この作品は、シャーロック・ホームズの一人称によって書かれ、ジョン・H・ワトスンは登場しない(あまりに何度もワトソンの物語の書き方を批判したので、ワトソンに“気に入らないなら自分で書いてみろよ”と怒られた。結局書き方はワトソンと同じである)。ホームズものの60の長短編の中で、このような形態になっているものは「白面の兵士」と「ライオンのたてがみ」の2作品のみである。
注意 : 以降に、作品の結末など核心部分が記述されています。
[編集] あらすじ
ボーア戦争終結直後の1903年1月、ジェームズ・M・ドッド氏がホームズの元を訪れる。2年前、ボーア戦争の軍隊で親しい友人となったゴドフリー・エムズワーズが復員後音信不通となったという。ゴドフリーの父に所在を訊ねる手紙を送ったところ、息子は世界一周の旅に出ているという返事があっただけだ。

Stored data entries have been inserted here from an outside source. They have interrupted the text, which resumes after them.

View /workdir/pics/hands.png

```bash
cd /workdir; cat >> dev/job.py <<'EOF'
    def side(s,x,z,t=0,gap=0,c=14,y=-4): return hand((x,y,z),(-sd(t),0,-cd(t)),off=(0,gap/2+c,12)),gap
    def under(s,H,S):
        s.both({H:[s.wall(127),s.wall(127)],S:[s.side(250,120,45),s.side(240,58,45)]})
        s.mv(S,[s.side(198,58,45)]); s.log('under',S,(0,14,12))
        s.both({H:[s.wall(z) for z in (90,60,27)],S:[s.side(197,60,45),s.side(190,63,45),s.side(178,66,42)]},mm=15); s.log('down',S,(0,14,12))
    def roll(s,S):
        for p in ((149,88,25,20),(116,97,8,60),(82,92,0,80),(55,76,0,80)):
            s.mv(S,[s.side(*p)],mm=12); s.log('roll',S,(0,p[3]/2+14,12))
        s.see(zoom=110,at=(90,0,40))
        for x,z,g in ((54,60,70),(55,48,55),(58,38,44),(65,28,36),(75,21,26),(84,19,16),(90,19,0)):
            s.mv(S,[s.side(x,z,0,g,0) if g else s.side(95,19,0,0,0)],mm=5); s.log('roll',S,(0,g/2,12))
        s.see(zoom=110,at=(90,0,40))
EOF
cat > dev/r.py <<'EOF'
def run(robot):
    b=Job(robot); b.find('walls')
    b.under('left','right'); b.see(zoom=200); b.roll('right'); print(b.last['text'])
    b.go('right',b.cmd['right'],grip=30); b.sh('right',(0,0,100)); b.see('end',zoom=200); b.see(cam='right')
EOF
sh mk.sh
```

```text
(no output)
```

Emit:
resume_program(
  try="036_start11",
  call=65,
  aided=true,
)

ドッドはゴドフリーの実家を訪れ、父から彼の所在を聞き出そうとするが、逆に怒りを買ってしまう。その夜、ドッドはゴドフリーの実家に宿を取ることになるのだが、窓の外に真っ白な顔をしたゴドフリーがいるのを見つけ、追いかけるが逃げられてしまう。翌日、ゴドフリーの姿を求めて屋敷の中を探し回ろうとするドッドだったが、ゴドフリーの父に見つかり、屋敷を追い出されてしまったという。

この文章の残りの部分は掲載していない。